How can AI help this process?
- AI has the potential to revolutionize target discovery and understand drug-target interaction by drastically cutting down time, increasing the accuracy of prediction of interaction between a drug and its target, and saving money.
- The development of two AI-based prediction tools, AlphaFold and RoseTTAFold has provided a major scientific breakthrough in the last four years in the area of computational drug development.
- Both tools are based on deep neural networks.
- The tools’ neural networks use massive amounts of input data to produce the desired output — the three-dimensional structures of proteins.
- The new avatars of AlphaFold and RoseTTAFold, called AlphaFold 3 (developed jointly by Isomorphic Labs, a DeepMind spinoff) and RoseTTAFold All-Atom respectively, take the capability of these tools to an entirely new level.
- Upgraded Versions:
- The significant difference between the upgraded versions and their previous forms is their capability to predict not just static structures of proteins and protein-protein interactions but also their ability to predict structures and interactions for any combination of protein, DNA, and RNA, including modifications, small molecules and ions.
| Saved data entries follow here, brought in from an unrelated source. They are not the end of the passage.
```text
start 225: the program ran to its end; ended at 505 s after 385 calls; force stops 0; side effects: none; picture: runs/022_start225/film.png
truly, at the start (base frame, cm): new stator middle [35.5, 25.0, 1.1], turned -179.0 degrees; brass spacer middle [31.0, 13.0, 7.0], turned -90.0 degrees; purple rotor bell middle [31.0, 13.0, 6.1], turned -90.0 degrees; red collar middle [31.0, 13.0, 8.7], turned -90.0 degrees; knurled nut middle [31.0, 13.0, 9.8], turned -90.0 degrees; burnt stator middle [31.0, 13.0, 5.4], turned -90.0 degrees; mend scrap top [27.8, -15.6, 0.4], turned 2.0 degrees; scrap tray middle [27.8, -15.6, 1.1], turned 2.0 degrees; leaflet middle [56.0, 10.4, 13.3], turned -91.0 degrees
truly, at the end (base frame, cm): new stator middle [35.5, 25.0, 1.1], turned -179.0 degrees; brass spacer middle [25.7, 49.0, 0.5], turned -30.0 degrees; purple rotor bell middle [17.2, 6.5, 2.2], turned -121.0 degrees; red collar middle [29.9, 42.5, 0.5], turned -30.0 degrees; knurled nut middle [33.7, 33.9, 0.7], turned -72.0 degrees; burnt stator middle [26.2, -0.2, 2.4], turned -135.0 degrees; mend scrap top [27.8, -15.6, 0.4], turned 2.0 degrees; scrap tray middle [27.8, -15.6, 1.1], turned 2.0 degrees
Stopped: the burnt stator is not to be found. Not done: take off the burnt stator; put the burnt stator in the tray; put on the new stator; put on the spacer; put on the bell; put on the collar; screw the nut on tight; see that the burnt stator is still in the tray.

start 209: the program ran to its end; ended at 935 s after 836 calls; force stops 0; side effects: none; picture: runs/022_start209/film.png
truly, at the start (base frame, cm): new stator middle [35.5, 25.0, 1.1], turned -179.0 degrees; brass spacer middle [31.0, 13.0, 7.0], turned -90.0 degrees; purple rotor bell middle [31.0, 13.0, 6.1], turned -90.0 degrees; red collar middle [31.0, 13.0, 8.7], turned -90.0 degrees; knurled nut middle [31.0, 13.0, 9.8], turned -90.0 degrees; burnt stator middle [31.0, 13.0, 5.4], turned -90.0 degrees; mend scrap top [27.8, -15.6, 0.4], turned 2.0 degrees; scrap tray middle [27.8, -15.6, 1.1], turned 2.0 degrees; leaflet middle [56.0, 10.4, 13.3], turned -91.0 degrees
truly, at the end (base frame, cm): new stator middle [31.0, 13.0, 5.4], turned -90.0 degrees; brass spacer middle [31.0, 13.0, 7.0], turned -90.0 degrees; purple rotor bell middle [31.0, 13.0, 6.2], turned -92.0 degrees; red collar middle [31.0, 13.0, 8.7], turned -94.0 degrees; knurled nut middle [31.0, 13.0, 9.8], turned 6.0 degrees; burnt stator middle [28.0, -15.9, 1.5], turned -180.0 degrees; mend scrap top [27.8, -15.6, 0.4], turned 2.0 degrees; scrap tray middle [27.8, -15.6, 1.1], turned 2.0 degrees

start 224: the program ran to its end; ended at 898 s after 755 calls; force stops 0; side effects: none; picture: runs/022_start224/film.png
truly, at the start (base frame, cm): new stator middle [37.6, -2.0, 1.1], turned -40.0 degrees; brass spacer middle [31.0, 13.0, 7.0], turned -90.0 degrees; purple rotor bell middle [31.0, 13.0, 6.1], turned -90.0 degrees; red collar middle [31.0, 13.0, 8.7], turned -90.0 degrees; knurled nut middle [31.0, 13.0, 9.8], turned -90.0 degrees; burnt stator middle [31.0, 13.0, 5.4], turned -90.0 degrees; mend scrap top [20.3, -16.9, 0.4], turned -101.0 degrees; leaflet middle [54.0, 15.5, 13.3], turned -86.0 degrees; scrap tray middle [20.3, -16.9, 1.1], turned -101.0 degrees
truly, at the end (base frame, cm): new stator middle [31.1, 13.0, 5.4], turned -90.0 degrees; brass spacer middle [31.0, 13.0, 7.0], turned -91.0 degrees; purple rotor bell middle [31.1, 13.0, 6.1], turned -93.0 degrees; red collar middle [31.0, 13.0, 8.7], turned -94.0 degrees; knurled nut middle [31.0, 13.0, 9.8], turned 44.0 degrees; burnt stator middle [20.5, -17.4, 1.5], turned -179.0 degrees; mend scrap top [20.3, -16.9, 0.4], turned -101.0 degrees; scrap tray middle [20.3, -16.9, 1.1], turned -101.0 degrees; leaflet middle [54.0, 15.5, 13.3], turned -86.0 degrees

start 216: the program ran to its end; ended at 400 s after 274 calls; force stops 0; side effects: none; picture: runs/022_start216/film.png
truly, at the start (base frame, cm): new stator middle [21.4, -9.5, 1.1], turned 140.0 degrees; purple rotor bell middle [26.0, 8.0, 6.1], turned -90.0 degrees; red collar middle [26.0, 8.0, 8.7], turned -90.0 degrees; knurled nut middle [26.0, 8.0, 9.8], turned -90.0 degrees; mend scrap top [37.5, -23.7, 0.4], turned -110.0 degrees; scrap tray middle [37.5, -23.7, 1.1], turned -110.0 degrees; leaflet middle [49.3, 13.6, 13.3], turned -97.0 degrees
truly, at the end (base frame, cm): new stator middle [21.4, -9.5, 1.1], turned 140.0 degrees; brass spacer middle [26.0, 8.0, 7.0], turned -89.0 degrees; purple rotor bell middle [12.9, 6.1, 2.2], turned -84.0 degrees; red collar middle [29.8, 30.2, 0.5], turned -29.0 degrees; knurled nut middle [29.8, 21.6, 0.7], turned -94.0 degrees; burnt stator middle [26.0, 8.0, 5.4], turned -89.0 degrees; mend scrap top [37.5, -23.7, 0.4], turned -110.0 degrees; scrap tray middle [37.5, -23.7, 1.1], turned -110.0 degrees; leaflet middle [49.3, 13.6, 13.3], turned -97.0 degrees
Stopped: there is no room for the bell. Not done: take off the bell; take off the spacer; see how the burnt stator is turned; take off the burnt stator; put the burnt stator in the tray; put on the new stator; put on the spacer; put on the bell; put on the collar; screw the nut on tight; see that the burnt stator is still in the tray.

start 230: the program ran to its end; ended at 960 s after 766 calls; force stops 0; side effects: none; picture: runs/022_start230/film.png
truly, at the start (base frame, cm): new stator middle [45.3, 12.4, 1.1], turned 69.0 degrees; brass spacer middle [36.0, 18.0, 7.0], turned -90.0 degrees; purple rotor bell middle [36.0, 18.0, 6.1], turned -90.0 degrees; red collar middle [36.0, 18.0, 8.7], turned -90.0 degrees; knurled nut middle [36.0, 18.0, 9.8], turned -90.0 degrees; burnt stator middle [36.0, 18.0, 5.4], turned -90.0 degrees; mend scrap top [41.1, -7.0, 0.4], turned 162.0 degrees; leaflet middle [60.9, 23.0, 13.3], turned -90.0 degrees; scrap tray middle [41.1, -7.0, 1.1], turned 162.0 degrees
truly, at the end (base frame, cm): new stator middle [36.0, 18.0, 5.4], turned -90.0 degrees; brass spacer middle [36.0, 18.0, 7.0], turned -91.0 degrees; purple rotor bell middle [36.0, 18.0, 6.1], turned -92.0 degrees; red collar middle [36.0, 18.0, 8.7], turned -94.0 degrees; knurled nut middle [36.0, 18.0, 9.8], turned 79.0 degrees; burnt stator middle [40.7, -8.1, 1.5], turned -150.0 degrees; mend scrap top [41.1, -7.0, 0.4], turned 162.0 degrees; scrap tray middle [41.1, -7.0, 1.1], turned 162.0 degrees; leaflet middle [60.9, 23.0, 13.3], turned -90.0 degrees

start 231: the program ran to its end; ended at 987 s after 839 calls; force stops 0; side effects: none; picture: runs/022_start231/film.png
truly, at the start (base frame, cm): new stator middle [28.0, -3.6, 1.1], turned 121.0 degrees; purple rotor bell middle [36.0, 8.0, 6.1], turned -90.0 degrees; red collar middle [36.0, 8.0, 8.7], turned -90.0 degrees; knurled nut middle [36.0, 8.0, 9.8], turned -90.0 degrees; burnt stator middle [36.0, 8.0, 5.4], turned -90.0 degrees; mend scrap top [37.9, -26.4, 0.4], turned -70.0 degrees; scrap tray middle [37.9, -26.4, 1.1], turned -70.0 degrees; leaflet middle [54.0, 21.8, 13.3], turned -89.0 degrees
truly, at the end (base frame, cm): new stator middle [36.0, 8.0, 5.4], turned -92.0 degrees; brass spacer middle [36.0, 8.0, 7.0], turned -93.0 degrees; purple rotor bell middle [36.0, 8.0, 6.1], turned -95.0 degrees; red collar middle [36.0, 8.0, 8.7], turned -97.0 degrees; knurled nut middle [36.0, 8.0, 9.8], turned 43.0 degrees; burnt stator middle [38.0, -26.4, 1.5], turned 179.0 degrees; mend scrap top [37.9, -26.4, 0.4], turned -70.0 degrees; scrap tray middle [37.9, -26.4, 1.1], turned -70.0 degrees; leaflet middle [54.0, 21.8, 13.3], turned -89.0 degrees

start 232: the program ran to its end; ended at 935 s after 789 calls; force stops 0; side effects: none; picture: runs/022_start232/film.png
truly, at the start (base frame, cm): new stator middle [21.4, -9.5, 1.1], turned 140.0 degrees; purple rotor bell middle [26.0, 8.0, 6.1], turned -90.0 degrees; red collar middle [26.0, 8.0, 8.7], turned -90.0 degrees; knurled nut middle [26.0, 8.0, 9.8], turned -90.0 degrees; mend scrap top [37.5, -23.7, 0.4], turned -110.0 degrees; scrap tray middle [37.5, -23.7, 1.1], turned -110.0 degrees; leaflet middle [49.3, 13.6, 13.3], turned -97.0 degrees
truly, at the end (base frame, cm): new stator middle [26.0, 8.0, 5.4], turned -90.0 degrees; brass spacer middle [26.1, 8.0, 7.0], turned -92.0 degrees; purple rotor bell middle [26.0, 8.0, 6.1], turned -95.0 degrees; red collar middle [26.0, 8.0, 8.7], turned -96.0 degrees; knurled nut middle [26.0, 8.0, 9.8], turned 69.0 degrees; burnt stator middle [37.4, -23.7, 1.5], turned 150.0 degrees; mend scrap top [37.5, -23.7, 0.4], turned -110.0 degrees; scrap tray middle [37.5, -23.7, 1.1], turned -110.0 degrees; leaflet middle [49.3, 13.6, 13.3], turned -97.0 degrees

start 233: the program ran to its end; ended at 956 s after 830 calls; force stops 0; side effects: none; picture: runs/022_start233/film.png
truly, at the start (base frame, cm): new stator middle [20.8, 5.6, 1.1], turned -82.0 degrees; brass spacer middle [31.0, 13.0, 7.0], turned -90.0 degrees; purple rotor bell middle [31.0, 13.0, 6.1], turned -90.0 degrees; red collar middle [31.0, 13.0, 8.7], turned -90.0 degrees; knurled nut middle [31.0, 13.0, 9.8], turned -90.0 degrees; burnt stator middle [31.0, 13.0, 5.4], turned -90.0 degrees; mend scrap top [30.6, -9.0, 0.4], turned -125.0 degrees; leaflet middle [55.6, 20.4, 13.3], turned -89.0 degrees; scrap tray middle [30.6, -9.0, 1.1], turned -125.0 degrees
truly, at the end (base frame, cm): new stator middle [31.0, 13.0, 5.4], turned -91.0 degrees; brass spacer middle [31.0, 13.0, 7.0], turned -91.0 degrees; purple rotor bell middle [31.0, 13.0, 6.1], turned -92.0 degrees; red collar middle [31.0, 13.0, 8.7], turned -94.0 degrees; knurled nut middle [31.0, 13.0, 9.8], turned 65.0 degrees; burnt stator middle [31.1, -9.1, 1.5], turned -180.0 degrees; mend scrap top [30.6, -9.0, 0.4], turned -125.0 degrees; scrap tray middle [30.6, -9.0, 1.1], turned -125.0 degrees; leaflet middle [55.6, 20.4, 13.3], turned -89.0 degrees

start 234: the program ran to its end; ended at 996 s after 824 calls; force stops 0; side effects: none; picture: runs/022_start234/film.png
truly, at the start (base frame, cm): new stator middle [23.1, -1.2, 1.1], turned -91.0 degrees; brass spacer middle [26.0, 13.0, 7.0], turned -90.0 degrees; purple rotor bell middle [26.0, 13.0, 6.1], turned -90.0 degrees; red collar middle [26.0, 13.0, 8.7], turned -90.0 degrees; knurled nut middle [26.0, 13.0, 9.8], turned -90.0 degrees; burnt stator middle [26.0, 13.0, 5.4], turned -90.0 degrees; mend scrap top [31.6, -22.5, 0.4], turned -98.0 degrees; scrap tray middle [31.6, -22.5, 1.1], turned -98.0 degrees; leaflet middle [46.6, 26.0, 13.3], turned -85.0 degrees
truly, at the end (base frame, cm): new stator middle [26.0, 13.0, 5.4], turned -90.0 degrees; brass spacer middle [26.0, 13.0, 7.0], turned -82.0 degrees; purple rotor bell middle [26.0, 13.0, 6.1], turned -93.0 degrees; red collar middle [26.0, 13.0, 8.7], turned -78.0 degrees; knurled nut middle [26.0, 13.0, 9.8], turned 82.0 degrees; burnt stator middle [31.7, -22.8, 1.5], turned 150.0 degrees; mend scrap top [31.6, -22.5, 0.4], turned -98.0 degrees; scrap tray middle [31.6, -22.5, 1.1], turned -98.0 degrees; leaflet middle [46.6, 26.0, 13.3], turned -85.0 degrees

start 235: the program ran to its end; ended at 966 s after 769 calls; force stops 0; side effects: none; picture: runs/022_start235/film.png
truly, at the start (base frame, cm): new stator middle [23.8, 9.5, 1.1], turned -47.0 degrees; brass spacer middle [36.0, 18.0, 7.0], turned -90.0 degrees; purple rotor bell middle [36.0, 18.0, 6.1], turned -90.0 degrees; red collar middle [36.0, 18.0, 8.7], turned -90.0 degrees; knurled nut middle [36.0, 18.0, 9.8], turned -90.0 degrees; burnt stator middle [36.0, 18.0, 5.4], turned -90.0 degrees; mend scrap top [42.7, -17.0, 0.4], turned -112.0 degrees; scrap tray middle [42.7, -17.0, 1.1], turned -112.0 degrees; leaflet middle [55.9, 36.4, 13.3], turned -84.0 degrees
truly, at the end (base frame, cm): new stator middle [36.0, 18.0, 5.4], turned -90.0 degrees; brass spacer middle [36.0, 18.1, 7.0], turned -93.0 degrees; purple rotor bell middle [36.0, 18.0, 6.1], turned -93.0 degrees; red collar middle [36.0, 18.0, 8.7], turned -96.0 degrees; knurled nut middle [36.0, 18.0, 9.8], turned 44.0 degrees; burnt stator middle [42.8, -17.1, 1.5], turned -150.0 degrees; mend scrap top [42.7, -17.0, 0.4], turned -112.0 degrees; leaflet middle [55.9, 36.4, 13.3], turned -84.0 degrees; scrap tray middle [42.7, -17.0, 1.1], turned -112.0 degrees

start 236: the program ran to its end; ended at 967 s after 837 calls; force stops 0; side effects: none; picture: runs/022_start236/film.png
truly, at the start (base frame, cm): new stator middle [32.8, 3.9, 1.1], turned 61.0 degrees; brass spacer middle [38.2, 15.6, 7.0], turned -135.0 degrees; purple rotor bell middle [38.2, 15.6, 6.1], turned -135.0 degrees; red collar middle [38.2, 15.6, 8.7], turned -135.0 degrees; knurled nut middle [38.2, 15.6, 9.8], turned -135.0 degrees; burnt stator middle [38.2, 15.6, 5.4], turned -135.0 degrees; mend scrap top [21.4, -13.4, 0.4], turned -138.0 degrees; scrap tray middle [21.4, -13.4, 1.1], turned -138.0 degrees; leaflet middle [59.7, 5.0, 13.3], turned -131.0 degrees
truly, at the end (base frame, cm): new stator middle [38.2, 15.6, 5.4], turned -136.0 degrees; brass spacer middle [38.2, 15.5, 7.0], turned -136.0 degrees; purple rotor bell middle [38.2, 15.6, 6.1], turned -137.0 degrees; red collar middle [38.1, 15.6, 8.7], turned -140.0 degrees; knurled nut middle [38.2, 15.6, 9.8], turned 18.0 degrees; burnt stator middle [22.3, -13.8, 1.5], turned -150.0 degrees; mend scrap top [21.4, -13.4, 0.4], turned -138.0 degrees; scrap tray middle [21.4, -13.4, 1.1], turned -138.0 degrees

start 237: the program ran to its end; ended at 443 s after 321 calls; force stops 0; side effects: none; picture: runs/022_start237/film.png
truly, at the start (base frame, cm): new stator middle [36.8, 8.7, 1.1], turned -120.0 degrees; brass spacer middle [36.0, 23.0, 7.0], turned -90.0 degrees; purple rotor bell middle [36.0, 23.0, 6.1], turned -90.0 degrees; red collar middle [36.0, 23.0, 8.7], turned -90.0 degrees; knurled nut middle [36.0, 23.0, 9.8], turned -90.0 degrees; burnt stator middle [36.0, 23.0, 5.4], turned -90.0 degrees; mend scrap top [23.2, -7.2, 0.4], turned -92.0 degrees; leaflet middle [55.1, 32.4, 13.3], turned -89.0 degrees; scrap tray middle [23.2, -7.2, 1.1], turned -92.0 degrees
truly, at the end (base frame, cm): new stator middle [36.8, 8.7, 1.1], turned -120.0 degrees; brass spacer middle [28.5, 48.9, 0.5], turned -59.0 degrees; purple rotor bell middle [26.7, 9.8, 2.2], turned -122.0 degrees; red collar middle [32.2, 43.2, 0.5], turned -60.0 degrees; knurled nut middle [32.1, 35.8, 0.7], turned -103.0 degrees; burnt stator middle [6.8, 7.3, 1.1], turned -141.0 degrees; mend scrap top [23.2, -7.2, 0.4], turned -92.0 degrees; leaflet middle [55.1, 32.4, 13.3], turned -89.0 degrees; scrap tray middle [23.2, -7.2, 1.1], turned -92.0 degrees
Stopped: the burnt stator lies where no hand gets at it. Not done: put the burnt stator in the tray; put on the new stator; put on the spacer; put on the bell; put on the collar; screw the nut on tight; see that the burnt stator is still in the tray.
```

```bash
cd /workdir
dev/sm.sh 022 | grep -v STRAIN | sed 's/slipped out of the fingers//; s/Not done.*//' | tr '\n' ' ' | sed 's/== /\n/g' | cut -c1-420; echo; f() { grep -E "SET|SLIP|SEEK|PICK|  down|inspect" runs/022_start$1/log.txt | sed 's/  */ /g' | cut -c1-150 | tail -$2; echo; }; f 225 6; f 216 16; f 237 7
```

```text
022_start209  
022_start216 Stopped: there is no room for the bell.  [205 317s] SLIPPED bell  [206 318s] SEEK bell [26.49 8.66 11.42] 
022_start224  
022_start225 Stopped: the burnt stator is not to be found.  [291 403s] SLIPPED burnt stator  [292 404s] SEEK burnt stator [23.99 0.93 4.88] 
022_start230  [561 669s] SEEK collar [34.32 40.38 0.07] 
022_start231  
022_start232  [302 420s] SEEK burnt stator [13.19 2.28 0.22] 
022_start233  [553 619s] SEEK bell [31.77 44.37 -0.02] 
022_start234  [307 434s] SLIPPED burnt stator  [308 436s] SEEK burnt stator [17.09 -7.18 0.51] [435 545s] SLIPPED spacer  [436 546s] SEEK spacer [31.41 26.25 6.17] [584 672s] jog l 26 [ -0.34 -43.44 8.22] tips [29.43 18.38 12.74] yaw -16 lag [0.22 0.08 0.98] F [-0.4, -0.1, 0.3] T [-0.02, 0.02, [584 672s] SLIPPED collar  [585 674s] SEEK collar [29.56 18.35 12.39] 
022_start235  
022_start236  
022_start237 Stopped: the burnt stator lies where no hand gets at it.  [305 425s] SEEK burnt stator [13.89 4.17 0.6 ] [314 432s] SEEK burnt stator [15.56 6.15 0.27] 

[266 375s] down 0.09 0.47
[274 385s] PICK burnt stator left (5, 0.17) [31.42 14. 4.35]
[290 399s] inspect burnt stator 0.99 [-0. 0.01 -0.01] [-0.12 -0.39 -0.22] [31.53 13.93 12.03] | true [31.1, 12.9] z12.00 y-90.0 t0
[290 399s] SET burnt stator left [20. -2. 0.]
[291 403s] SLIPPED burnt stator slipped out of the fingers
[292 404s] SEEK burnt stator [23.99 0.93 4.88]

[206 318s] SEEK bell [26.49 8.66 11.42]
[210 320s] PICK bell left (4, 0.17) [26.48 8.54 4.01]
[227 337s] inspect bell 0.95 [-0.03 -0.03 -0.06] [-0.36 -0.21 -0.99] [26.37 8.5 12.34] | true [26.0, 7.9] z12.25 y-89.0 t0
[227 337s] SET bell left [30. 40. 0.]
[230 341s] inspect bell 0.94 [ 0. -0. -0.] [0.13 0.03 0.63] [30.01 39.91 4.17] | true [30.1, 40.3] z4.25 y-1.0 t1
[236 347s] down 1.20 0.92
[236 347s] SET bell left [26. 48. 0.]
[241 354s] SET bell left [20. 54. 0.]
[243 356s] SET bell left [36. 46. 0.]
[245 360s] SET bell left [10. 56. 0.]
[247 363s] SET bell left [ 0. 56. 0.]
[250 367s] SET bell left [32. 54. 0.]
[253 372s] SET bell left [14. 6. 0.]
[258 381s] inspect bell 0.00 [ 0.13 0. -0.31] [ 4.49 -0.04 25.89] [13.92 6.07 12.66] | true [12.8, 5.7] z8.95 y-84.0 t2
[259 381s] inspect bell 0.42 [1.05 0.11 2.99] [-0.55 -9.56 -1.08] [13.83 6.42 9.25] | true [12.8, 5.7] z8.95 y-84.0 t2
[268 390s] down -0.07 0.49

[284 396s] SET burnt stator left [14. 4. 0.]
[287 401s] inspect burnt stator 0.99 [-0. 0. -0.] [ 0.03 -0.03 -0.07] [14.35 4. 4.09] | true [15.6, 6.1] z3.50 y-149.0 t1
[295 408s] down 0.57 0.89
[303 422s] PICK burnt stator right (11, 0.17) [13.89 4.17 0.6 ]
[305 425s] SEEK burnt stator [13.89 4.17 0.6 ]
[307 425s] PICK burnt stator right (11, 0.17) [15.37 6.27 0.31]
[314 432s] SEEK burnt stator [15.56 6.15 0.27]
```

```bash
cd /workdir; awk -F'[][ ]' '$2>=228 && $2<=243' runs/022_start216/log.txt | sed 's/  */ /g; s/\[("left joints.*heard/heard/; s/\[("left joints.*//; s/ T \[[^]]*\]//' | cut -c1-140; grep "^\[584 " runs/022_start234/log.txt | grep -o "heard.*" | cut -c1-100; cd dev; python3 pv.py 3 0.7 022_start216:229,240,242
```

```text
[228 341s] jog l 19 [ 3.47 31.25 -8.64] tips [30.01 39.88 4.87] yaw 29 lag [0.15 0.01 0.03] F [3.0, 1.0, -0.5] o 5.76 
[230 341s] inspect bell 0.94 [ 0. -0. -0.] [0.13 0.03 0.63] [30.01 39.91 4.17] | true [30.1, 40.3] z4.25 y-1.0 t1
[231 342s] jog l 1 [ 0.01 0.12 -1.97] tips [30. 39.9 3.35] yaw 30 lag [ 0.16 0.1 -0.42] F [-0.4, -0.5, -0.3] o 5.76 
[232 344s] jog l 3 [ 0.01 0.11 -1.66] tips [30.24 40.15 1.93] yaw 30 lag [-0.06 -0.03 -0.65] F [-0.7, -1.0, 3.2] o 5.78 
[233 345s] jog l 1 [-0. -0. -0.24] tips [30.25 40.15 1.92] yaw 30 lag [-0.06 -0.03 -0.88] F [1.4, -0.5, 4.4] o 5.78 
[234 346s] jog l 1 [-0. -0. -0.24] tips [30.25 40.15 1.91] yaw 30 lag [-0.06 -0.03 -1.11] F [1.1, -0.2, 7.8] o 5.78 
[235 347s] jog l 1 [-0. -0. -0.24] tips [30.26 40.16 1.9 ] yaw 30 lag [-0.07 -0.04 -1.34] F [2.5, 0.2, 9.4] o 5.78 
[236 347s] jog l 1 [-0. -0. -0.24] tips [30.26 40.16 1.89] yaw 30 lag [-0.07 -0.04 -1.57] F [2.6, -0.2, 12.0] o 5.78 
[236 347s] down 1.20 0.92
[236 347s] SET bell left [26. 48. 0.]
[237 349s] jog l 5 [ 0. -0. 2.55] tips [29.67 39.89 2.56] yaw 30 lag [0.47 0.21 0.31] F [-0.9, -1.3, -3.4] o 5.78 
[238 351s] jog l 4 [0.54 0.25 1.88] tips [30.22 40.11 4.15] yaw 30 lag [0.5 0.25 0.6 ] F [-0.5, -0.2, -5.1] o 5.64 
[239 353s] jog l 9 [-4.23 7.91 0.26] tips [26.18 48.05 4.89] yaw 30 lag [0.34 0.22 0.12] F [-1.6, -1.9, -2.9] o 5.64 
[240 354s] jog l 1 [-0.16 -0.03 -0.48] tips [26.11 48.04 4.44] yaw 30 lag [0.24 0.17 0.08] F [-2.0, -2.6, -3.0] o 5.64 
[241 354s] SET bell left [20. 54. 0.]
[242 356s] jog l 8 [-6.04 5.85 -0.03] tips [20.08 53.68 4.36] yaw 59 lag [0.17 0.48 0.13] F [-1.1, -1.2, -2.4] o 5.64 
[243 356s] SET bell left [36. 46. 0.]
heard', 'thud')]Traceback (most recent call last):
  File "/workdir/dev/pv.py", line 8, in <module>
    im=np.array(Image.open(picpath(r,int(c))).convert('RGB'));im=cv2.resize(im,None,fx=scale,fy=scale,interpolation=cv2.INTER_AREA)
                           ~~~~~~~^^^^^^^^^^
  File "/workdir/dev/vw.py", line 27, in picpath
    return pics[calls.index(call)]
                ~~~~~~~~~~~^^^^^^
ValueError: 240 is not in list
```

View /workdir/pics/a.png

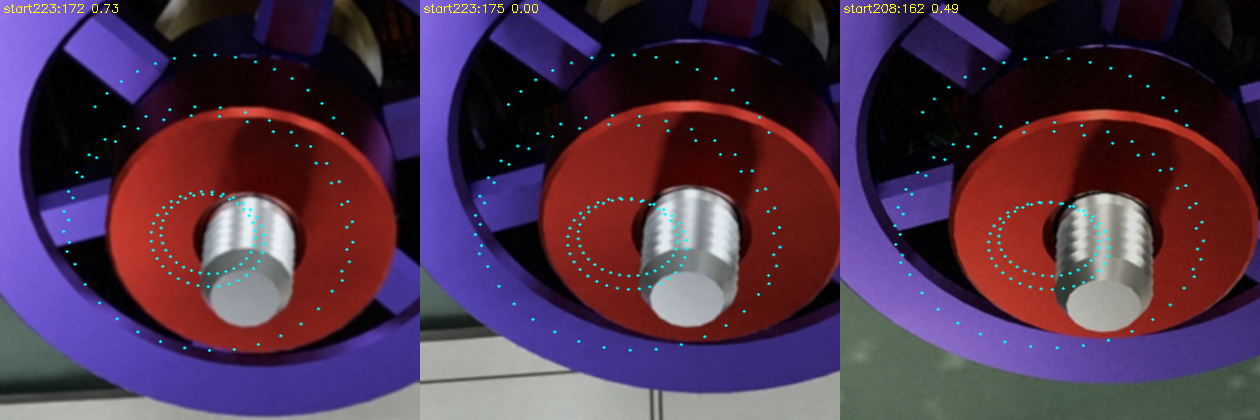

- Additionally, the new versions use generative diffusion-based architectures (one kind of AI model) to predict structural complexes.
What are the drawbacks?
- The tools can provide up to 80% accuracy in predicting interactions (the accuracy comes down drastically for protein-RNA interaction predictions).
- The tools can only aid a single phase of drug development, target discovery and drug-target interaction.
- Insufficient training data causes the tool to produce incorrect or non-existent predictions.
- Unlike the previous versions of AlphaFold, DeepMind has not released the code for AlphaFold 3, restricting its independent verification, broad utilization and use for protein-small molecule interaction studies.
Aspects for India?
- Developing new AI tools for drug development requires large-scale computing infrastructure, especially ones with fast Graphics Processing Units (GPUs) to run multiple tasks with longer sequences.
- GPU chips are expensive, and with newer and faster ones being produced by hardware makers every year, they have a quick expiration date.
- India needs such large-scale computing infrastructure.
What are Deep neural networks (DNN)?
- Deep neural networks (DNN) is a class of machine learning algorithms similar to the artificial neural network and aims to mimic the information processing of the brain.
- Deep neural networks can recognize voice commands, identify voices, recognize sounds and graphics and do much more than a neural network.
What is a Graphics Processing Unit (GPU)?
- The graphics processing unit (GPU) in your device helps handle graphics-related work like graphics, effects, and videos.
- Integrated GPUs are built into your PC’s motherboard, allowing laptops to be thin, lightweight, and power-efficient.
About AlphaFold and RoseTTAFold:
- AlphaFold is an artificial intelligence program developed by DeepMind, a subsidiary of Alphabet, which performs predictions of protein structure. The program is designed as a deep learning system.
- RoseTTAFold is a “three-track” neural network, meaning it simultaneously considers patterns in protein sequences, how a protein’s amino acids interact with one another, and a protein’s possible three-dimensional structure.